José Luís Montero
Era o hum-hum da tardinha. Era o track-tracka dos infernais tucos-tucos a despedir os últimos turistas do dia. Regressei a casa e tinha um jantar coloquial com um advogado que suou os mesmos bancos de escola que eu. Falamos; comemos um robalo de Sines e bebemos uma garrafita de Silgueiros- Dão que suou as mesmas carteiras. Convidara uma amiga cabo-verdiana que cozinha como Deusa além de ser uma conversadora exímia e prolifera. Jantamos; bebemos e repousamos. Felizmente não se rezou.
Perto da meia-noite os tachos foram empilhados; vestiram-se os insipientes casacos outonais e a porta da minha casa abriu-se, descalcei-me; duche frio e sofá. E tutuque escada abaixo caminho da Lapa. Mal sabia que ficara no desassossego. Inquietação. Irrequietação. Incerteza. Pasmo.
Perto da noite longa comecei a sentir remoinhos estomacais. Senti-me constrangido. Maldiz a Poesia dos que se encavalitam no amanhã. Entrou-me o vómito. Não vomitei. Espumei. Jorrei então todos os golpes dos excessos. Só que o novo dia era um dia de desentendimento. Tinha que fazer e não fiz. Deveria caminhar e nem, nem caminhei, nem fui. Prostrado no leito da recomposição deixei-me soerguer.
Passadas as noites e dias longos do soerguer caminhei para o Hospital. Eram horas de Alvorada e os sinos do meu Bárrio lançavam para a arruaça os Carros Elétricos, o Táxis e as pessoas as laboriosas. Quando era menino e moço desciam pelas calçadas daquele Bairro Galegos, Minhotos, Trasmontanos, Beirões e algum aristocrata ávido de almoçar uma ginjinha com elas na Ginjinha do Rossio onde os marialvas, a cavalo, era servido e cumprimentados.
“Duas com elas!!!! Uma é pró Duque e outra prá Maaadaamme….” Ó excelência e prás 11 da manhã já temos pataniscas e pastéis de bacalhau de bichos que entraram por Aveirrooo… A essa hora o marialva matava bem o bicho enquanto tratava um Chá com a manicure da Rua da Palma. A Leitaria Moderna tinha boa nata e o aconchego da discrição. Eram tempos que as pedras ou pilhas de livros faziam de balizas; as meias faziam a melhor das bolas da formação desportiva dos grandes clubes. As biqueiras das botas e dos sapatos do sapateiro da Travessa do Arco da Graça vinham sabiamente acondicionadas para não frustrar as maiúsculas aspirações da rapaziada ou dos seus progenitores porque o futebol não dava fortuna, mas, todos víamos os Violinos Travassos ou o Vasques a viver na melhor como a sua loja de refrigeração para as velhas casas de pasto.
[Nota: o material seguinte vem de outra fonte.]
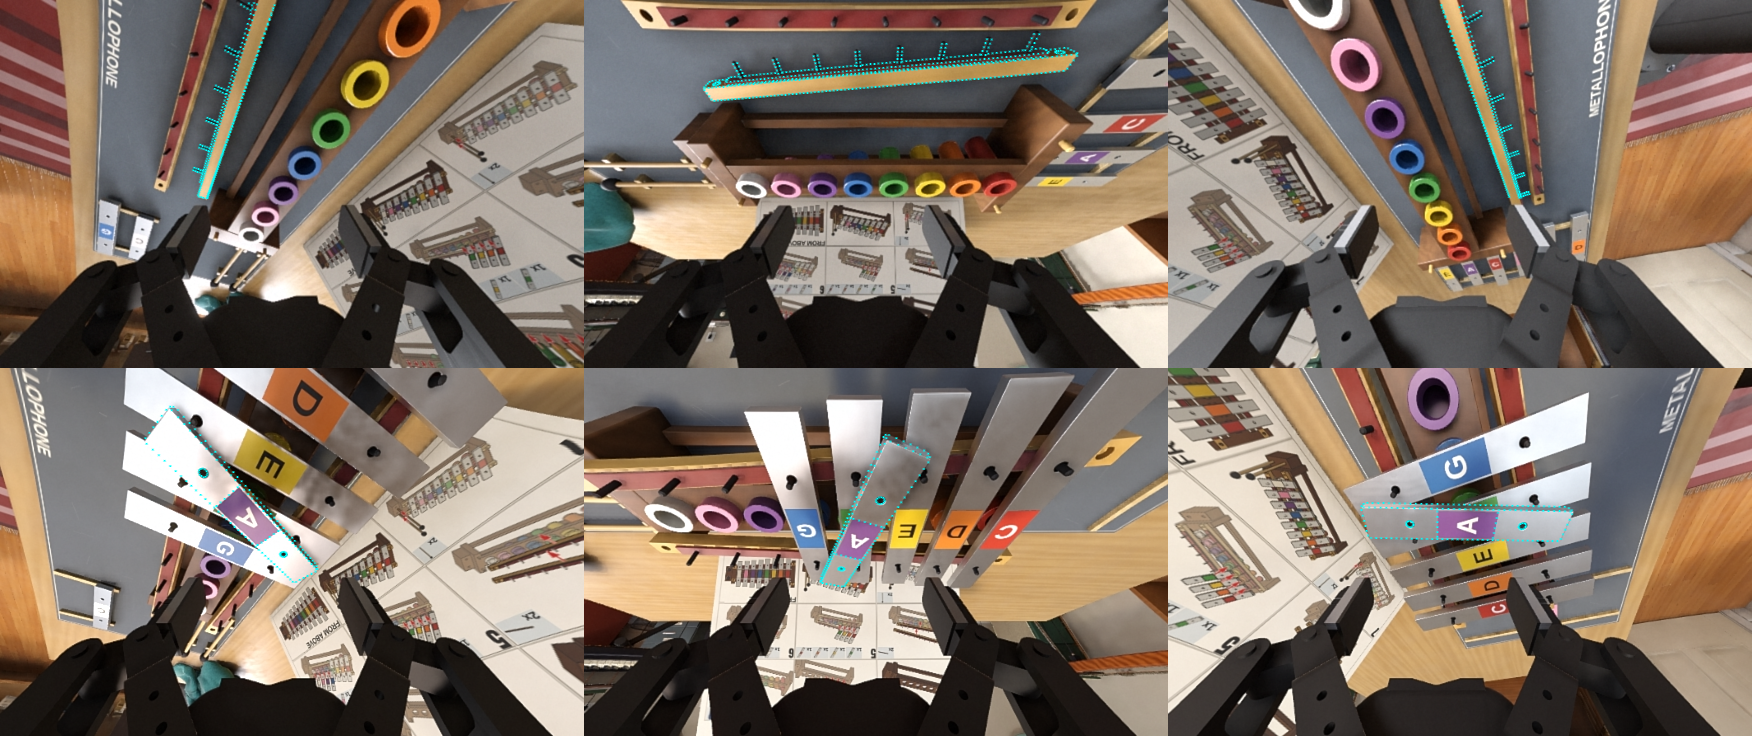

Entretanto, chegou o Matateu e implantou a palavra e o gesto carinhoso aos catraios dos infantis que não o viam com olhos de homem; viam-no com olhos de deus. Eram ídolos e os admiradores que não invadiam Alcochete, nem usavam Rolex. Mas, jogavam como poucos jogaram nos relvados portugueses e as claques eram do tamanho do mundo sem que os sismos da barbárie fossem marca de lixeiras cibernéticas.
Tempos em que a sopa bem entulhada mantinha a colher hirta e a sopa era mais que a a sopinha que aquece o estomago. O Martins Moniz que mais uma vez será remodelado, como ou sem comissões, era lugar natural de futuros cracks; dos ingeniosos manjericos do Félix da Graça e onde a orelha e a cabeça da porco lanchava quem passava pela Rua da Palama onde nascera uma casa de pasto chamada Palma Bar. Entretanto, a Casa Travassos ia dando dinheiro aos maços. E as casas no Porto inflacionaram mais de 140% nos derradeiros sete anos.
Cést la vie cantava o mítico Chuck Berrry.” Não chores por mim” continuam a choramingar os cantores lusitanos até considerar “bem na vida…”
02dez18
…não há mau estar ou estado de emergência que vença esta sempre admirável ironia do José Luís Montero! Votos de melhoras… de saúde claro!